Thursday, December 15, 2011

Four Calling Birds: The Shoe's on the Other Foot


How do you stop children from growing up so fast? I am not talking about not believing in Santa Claus or understanding sarcasm or even the subtle humor of a particularly randy episode of “Modern Family.” I mean actual physical growth. Slow it down, kids. What is the big hurry?

My baby daughter, S, who will only be nine for another month, announced to me this afternoon on the way to her dance class that she needs new jazz shoes. Jazz shoes. These are not the kind of shoes you can get at BOGO sale at the Payless. Not only does one pair cost as much her entire shoe wardrobe when she was five, but we can only purchase them at a dance supply store, which is the dancy equivalent of Home Depot.
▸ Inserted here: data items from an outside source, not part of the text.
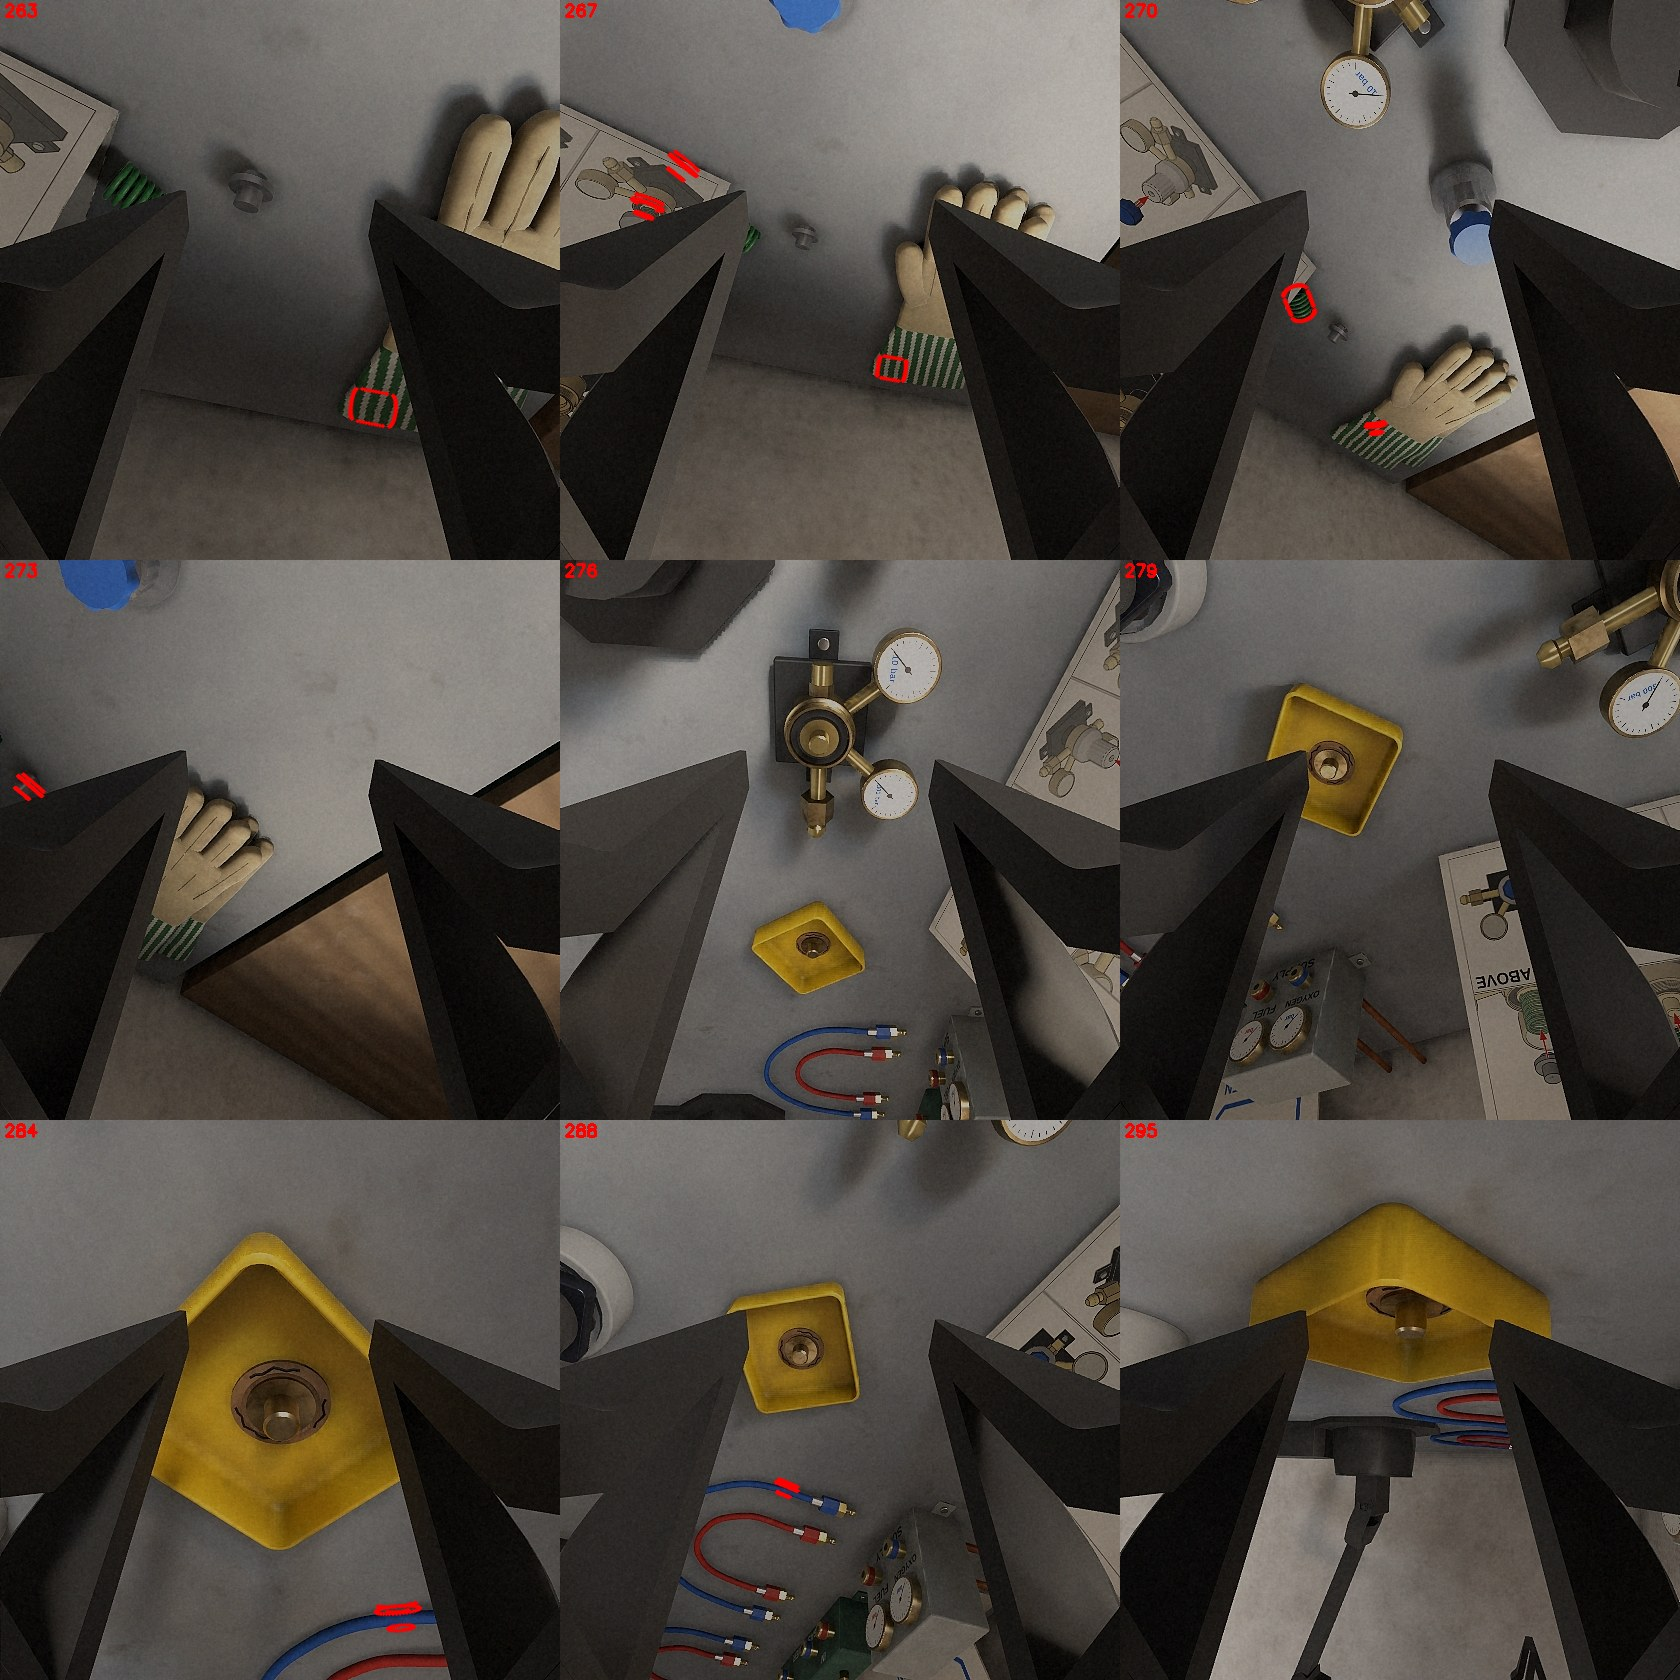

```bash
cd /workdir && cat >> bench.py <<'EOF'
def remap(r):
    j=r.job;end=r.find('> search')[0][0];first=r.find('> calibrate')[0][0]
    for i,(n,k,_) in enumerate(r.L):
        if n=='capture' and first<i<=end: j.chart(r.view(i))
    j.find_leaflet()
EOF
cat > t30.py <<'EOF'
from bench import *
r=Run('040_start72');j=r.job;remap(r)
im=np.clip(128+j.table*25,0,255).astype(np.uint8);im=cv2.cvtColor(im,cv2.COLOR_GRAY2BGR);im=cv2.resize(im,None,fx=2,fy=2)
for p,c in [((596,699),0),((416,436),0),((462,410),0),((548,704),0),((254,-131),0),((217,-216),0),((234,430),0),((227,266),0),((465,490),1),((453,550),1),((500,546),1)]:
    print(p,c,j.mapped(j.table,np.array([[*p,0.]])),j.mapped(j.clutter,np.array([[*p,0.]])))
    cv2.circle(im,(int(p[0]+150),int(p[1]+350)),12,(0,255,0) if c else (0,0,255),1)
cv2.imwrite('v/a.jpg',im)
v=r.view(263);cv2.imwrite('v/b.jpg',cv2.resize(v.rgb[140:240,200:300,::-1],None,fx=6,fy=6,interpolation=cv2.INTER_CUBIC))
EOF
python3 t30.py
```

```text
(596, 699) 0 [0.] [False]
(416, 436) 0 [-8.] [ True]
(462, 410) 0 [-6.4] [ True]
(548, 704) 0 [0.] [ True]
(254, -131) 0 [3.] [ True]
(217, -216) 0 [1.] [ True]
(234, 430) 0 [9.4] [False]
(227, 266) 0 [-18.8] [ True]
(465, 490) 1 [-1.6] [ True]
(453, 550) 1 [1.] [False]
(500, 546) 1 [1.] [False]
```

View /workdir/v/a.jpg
I don’t want spend my money or my time in either business, and I have no idea what to do with anything from either one once I get it home.

Shoe shopping with S is worse than going to a funeral home. My kid has a thing about shoes, but the opposite thing from me, which is to say, she hates them. She doesn’t like picking them out, trying them on, bringing them home, or wearing them. She doesn’t want to leave the store in her new pair of kicks or show them off to her friends. She wants her old shoes to fit forever; she is the Peter Pan of footwear.
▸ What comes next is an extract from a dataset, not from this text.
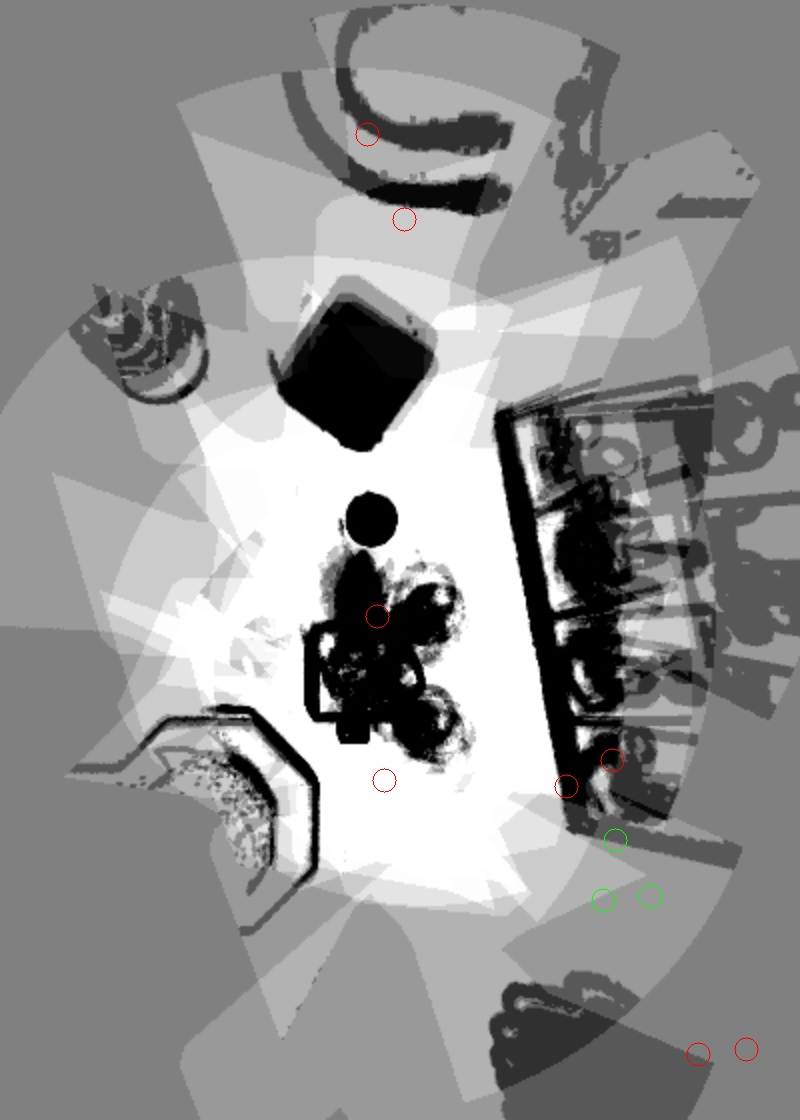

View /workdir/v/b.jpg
Mostly, she doesn’t want to accept that as her feet grow larger, she has to deal with things like laces instead of Velcro, or that shoes for bigger feet no longer glow in the dark or light up or make noises or do any of the other things that little kid shoes do. To top it off, she has my husband’s feet, poor thing. Narrow at the heel and wide across the toe, not unlike duck feet, only with no webbing between the toes. Shoes don’t fit well on duck feet. Have you seen Daisy Duck’s pumps? Talk about gaping.

S told me she needed new jazz shoes, and followed that by saying her Crocs don’t fit anymore either. Crocs are another shoe that should be for children’s feet only. They are made of an old trash can, they come in Crayola box colors, they have holes in which you can stick a bunch of overpriced crappy doodads, and they make everyone who wears them look like they need occupational therapy for a brain injury. Kids can at least get away with wearing Crocs since they fall under the convenient slip-on category of footwear. Adults just look like dumbasses. I don’t want to buy Crocs for my child in an adult size. They should not even be available in adult sizes.

The truth is, she and I now wear the same size shoe. My nine year old and I have the same size foot. That’s just wrong. By the time her feet stop growing, she is going to have to shop in the drag queen shoe department. And while we wear the same size, we do not share the same taste, so it’s not like I can buy shoes for both of us to wear. Especially since I don’t need any Crocs or jazz shoes.

Here’s the breakdown. I wear a seven. S now wears a seven. And E, my twelve year old daughter, is almost in an eight. Do you have any idea how much it costs to keep three women in shoes? At this rate, one of those kids isn’t going to have a college fund. Maybe we can make our shoes out of duct tape and cardboard, or one of us can strap the cats on our feet. They would make a great pair of homemade Uggs.

I have to stunt this growth somehow. Tomorrow, it’s black coffee and cigarettes for breakfast.

1 comment:

Lisa said...

Remember your favorite childhood game to suppress the boredom of shopping with mom? "Find the Ugliset Pair of Shoes" and Wear- them-Around-the-Store. Always good for a laugh, and possibly a smack.